Latitude Zero
Page 12
About a block away from Compass Bikes, I took my phone out of my bag, thinking I’d call my mom and tell her I was on my way home. But my battery was almost out again. And sure enough, a text buzzed in.
WELL??????
Another insistent buzz.
WHERE IS THE BIKE?
I typed furiously.
No idea! Tell me why you want it.
His reply:
NOT YOUR CONCERN. JUST GET ME THE BIKE BY THURSDAY. NO MEDIA CONTACT, NO POLICE TIP-OFFS.
MY EYES AND EARS ARE EVERYWHERE. WE CAN DESTROY YOU.
Then the messages vanished.
/////
I TOOK the subway from Kendall to Harvard Square and went straight to the phone store.
“My battery’s not holding a charge,” I explained to the technician. “And I’ve been getting some weird texts from an unknown sender. Can you trace them?”
“That’s probably a job for the police,” said the tech. “But I can take a look, see what I can find.” He scrolled through. “What text messages? I don’t see any record of messages here.”
“Yeah, that happens. They go away. Could someone be controlling my phone?”
“Very possible. Someone could control it remotely and wipe data.”
Wipe data. Like Juan Carlos’s phone number, which he’d typed into my phone the morning of Chain Reaction. And my half-finished text to him. And my exchanges with Darwin. All that was gone.

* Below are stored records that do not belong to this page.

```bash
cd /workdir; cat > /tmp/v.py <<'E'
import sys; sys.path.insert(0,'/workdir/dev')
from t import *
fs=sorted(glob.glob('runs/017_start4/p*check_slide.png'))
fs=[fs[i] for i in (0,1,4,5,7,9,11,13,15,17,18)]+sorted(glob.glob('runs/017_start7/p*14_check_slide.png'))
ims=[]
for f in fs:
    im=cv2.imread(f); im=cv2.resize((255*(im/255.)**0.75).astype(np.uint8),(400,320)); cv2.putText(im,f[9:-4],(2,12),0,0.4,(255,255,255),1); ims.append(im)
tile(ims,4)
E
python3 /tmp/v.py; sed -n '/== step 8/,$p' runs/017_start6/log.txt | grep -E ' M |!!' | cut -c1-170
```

No wonder Darwin thought I might have something to do with the missing bike. I’d implicated myself by texting Juan Carlos and mentioning the bike in the woods. And he probably took Juan Carlos’s number out of there so I couldn’t warn him with any more details.
“Yeah, your phone’s infected with malware.” The tech made a clucking sound as he scrolled through a computer screen. “This model’s been particularly vulnerable to attacks. I see you’re still under warranty. Give me a half hour. I’ll wipe it, go back to factory settings, and install an antiviral for you.”
I wandered outside to wait and strolled through Harvard Square, down JFK Street toward the Charles River. It was a relief to be free of the phone for now, even for thirty minutes. I could almost feel normal again. Almost, but not quite.
Juan Carlos was dead. That was not normal.
My thoughts veered back to this reality every few moments. I resented all the cheerful people—tourists, students, moms with kids—who went about their daily business as if the earth had not been jolted off its axis. As if a good guy had not left this world.
I paused at a boutique, determined to distract myself even for a minute. I couldn’t walk around weeping all the time.
A rack of sundresses caught my eye, especially a red dress at the front.
“Looking for anything special?” a saleswoman asked.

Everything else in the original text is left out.